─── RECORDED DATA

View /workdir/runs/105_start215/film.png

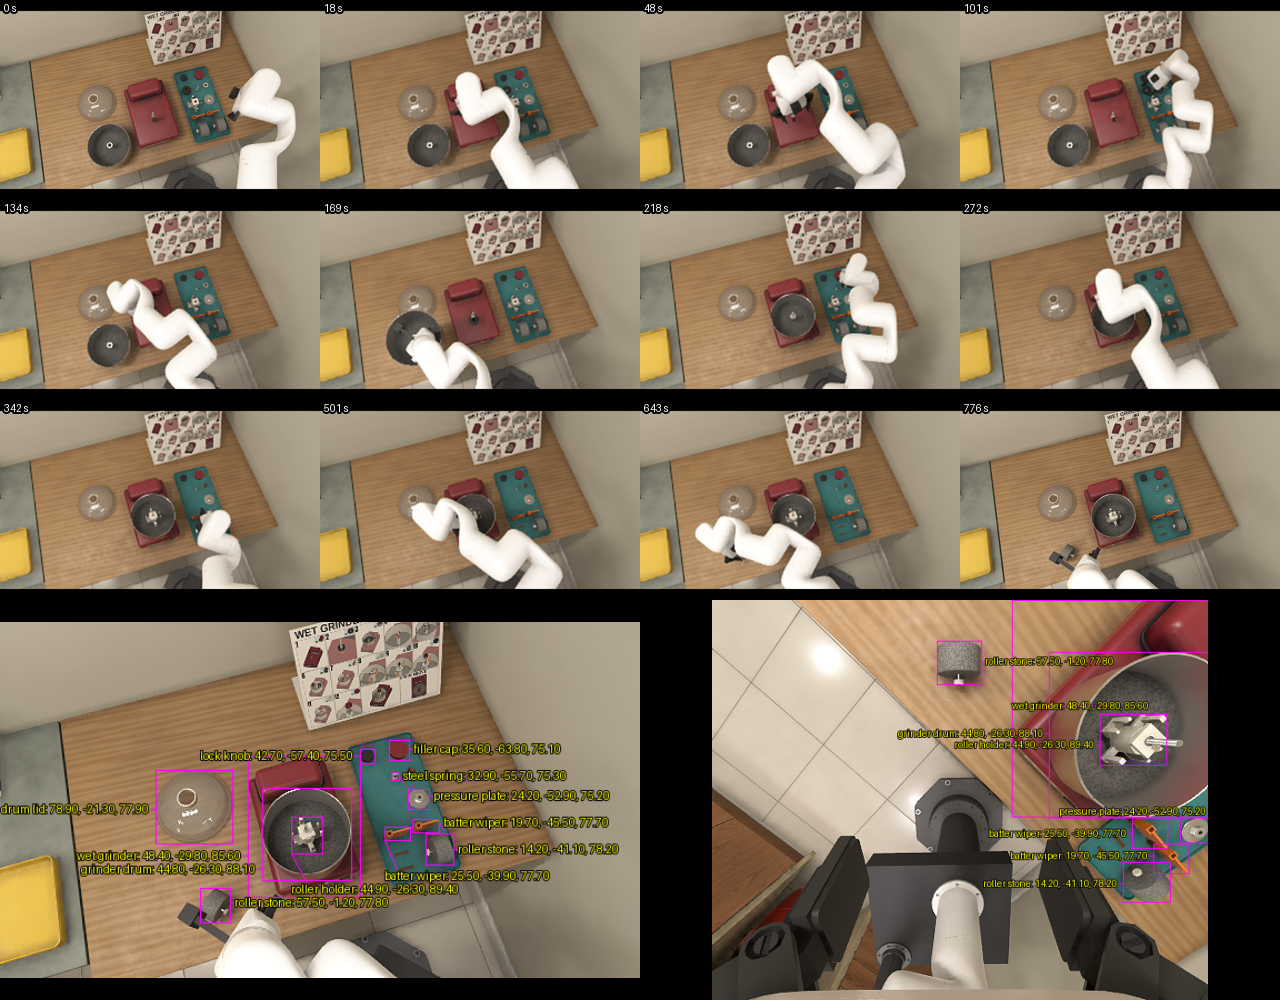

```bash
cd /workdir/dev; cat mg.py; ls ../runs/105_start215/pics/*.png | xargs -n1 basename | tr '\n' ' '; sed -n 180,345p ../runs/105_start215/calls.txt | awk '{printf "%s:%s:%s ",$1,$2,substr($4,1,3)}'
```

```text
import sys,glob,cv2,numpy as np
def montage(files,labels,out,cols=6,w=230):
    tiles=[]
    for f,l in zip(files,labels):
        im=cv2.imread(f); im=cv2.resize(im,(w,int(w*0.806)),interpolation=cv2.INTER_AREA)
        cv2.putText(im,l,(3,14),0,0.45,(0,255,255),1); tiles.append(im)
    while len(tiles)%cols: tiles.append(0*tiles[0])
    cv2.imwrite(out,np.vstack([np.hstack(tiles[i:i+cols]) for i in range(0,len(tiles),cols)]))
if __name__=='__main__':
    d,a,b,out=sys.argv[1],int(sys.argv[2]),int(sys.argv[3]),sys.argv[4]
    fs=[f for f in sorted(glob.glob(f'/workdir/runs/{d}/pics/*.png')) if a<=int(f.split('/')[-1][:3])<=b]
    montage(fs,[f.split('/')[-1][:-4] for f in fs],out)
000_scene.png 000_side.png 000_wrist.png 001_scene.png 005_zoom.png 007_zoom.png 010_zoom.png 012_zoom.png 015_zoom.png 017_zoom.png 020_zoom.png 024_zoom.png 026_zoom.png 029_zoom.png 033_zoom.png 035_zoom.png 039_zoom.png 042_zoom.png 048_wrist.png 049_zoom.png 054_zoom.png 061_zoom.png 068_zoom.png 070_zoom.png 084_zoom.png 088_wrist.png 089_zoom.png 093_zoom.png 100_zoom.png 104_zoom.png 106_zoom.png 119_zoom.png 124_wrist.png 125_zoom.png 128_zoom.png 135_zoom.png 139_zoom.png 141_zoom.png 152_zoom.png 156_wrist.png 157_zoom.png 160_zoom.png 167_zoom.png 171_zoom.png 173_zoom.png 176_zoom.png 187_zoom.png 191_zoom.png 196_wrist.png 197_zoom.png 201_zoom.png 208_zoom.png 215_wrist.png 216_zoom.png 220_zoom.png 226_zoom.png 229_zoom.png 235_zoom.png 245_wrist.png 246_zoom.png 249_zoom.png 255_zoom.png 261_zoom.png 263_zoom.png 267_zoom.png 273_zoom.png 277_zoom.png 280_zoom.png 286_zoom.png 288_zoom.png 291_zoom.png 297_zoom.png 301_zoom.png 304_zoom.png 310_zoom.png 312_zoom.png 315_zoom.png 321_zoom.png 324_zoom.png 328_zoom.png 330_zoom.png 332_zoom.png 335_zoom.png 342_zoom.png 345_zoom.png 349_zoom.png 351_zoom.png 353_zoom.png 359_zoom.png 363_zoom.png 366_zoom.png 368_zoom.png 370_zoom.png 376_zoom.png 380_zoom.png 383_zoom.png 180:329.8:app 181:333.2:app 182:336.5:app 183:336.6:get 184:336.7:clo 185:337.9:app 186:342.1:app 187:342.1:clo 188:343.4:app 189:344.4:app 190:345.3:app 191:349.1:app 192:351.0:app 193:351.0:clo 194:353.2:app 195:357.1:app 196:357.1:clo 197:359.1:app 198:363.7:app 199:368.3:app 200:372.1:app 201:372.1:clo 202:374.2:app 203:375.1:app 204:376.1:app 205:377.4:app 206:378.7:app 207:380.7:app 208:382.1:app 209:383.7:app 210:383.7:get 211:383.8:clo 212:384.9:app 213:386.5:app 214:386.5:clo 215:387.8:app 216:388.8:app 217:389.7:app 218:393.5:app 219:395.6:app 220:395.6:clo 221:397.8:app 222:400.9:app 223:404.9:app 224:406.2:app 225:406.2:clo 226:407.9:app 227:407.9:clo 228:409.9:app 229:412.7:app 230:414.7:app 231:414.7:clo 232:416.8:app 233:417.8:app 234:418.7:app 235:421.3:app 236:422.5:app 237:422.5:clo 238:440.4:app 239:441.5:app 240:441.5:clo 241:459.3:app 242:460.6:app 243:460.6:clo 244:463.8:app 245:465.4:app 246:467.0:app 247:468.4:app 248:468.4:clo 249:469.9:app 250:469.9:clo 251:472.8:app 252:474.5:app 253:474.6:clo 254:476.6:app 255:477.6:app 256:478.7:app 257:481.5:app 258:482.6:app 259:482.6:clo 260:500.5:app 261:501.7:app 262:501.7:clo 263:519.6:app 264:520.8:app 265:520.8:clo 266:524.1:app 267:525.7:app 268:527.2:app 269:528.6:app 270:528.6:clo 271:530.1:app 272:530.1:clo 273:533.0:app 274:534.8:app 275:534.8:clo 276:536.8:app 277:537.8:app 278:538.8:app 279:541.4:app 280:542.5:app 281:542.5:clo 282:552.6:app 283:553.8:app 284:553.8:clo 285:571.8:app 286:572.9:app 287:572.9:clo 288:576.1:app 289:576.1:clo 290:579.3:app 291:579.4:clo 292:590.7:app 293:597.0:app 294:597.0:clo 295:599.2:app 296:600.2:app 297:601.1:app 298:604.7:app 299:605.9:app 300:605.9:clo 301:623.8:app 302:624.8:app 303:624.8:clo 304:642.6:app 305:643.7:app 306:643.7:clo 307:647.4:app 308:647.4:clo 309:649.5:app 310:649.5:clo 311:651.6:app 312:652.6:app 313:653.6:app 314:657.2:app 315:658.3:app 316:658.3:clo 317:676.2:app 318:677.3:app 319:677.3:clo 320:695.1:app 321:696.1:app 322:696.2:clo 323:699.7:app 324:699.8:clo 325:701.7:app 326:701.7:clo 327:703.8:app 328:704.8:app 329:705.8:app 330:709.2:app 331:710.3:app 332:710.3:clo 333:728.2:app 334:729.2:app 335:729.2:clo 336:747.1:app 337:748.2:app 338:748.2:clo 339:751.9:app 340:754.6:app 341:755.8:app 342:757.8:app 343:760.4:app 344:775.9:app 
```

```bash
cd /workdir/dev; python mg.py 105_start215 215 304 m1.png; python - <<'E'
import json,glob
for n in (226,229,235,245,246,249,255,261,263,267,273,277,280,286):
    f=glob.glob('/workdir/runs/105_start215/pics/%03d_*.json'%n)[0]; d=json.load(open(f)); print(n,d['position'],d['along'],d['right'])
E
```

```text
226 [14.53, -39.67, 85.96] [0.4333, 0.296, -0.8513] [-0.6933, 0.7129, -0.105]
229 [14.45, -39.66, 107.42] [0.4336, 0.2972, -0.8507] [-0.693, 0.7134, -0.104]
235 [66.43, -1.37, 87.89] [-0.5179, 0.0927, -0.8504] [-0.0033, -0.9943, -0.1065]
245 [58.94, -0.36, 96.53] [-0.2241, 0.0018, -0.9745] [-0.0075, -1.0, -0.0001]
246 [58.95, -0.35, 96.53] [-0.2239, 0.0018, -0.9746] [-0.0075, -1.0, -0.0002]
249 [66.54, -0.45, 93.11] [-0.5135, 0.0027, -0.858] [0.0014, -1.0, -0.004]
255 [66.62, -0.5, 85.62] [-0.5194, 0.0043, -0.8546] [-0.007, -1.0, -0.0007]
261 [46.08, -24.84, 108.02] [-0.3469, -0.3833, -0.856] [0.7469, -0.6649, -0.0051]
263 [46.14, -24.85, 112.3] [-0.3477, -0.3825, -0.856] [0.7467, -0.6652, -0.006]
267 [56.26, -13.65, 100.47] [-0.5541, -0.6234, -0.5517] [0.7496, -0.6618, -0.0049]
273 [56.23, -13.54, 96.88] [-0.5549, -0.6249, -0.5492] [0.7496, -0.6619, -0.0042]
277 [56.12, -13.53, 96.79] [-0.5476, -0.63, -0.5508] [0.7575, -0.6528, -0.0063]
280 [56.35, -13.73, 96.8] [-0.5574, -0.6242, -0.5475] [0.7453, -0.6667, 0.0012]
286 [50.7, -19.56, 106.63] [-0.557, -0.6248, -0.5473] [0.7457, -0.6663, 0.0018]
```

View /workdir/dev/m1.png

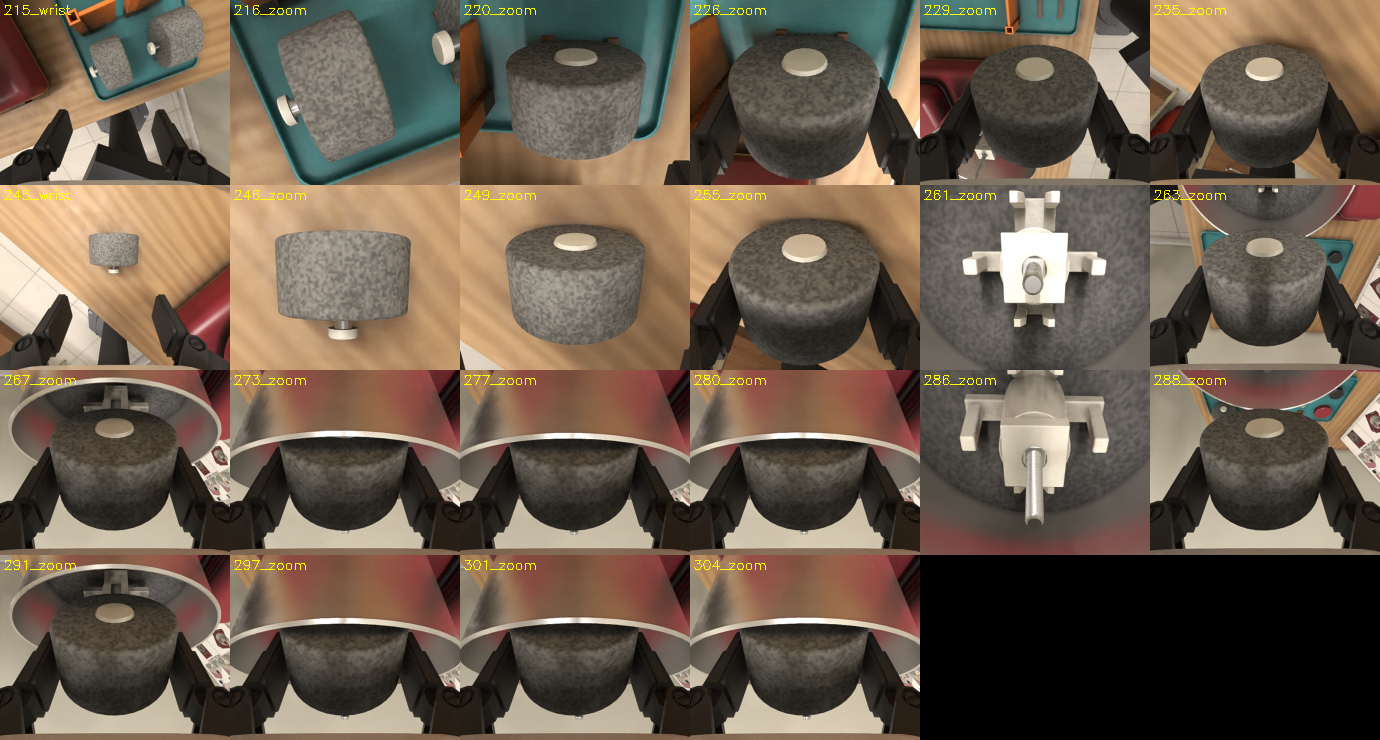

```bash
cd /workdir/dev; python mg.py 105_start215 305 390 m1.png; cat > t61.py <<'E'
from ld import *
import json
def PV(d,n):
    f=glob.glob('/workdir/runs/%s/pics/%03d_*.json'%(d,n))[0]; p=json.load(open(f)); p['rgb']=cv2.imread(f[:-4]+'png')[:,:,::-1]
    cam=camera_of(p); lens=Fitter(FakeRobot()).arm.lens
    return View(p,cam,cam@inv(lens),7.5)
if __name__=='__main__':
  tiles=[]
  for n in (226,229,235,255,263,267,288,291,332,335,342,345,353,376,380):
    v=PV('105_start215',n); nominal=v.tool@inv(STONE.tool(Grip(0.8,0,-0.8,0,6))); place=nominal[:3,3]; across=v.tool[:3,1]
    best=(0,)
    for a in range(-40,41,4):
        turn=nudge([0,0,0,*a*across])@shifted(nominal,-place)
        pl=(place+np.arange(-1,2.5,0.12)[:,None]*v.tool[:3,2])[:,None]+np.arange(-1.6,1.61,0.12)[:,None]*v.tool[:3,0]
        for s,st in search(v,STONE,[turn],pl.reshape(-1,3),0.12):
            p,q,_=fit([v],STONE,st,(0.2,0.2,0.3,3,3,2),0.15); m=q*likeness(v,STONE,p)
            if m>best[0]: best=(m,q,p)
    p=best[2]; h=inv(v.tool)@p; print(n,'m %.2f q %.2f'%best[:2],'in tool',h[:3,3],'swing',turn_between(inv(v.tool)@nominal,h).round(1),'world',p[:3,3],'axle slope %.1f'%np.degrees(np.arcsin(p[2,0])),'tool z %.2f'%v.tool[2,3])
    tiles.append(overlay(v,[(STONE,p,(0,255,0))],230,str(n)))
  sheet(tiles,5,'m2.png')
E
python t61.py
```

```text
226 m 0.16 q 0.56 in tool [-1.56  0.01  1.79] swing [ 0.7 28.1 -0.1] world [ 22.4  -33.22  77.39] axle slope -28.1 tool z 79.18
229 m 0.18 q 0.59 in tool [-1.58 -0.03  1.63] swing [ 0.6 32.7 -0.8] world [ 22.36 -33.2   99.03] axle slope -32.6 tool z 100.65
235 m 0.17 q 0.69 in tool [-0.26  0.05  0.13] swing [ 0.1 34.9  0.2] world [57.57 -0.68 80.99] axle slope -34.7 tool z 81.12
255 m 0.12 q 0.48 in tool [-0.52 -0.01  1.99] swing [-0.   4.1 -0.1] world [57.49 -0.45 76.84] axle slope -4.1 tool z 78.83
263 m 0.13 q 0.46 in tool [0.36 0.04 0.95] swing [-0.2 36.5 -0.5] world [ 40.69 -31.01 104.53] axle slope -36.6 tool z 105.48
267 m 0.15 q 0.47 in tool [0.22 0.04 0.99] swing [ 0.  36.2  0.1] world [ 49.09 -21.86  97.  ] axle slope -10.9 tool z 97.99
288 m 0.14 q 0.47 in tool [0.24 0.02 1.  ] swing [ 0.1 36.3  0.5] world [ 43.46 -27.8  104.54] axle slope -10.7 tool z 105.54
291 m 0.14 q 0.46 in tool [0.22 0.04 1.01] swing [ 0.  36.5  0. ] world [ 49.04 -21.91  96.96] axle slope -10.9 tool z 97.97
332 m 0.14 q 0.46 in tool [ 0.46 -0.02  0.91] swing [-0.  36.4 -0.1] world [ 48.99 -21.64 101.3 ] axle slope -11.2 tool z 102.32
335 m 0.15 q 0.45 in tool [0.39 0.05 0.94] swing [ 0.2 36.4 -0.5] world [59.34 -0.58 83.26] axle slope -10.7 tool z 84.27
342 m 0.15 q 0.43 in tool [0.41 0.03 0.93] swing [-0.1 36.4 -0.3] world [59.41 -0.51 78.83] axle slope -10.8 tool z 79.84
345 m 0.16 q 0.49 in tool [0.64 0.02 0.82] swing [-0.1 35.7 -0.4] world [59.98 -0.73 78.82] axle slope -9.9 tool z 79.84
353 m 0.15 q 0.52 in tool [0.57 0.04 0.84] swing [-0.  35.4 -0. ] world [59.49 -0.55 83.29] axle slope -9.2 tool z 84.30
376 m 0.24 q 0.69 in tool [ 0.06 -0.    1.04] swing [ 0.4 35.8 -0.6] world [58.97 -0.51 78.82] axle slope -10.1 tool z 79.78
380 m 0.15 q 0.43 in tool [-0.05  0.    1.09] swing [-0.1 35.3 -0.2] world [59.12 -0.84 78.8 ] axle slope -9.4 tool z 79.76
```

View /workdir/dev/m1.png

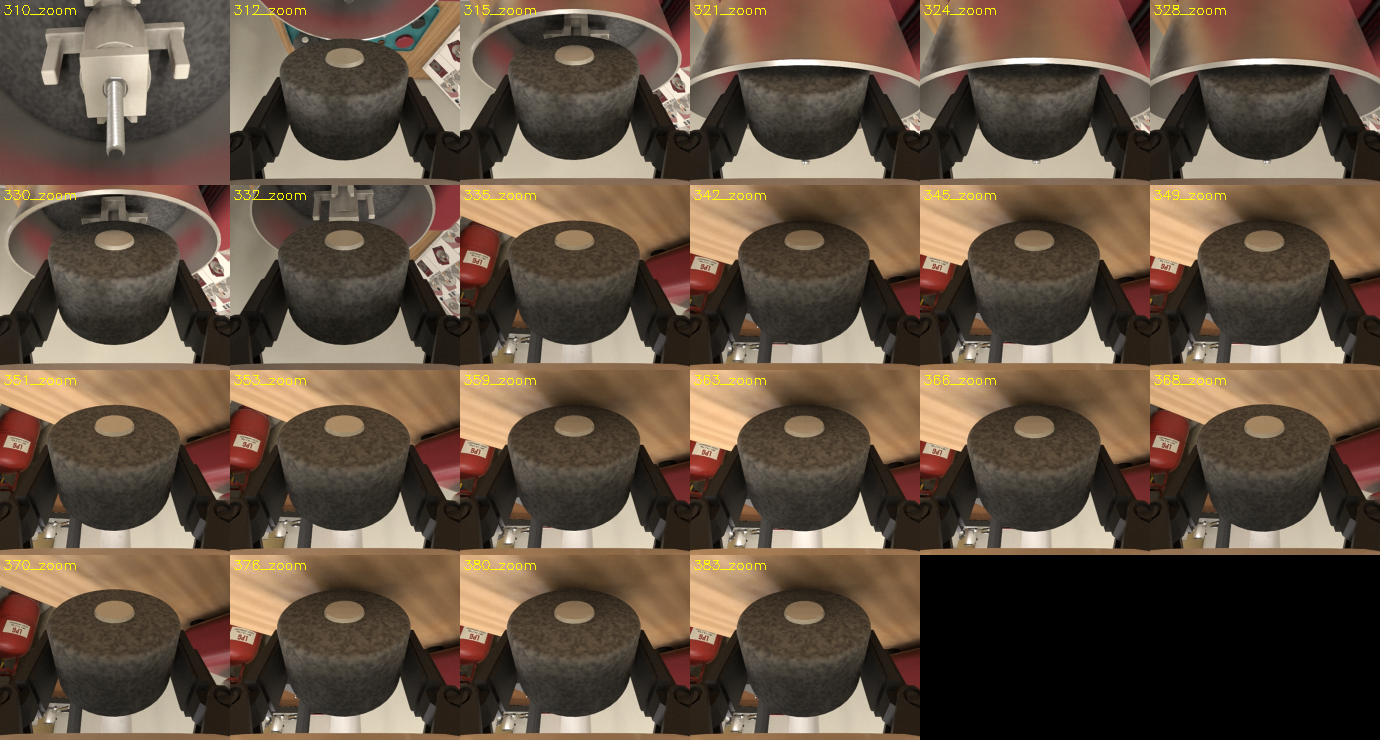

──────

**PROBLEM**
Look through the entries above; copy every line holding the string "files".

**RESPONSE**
def montage(files,labels,out,cols=6,w=230):
    for f,l in zip(files,labels):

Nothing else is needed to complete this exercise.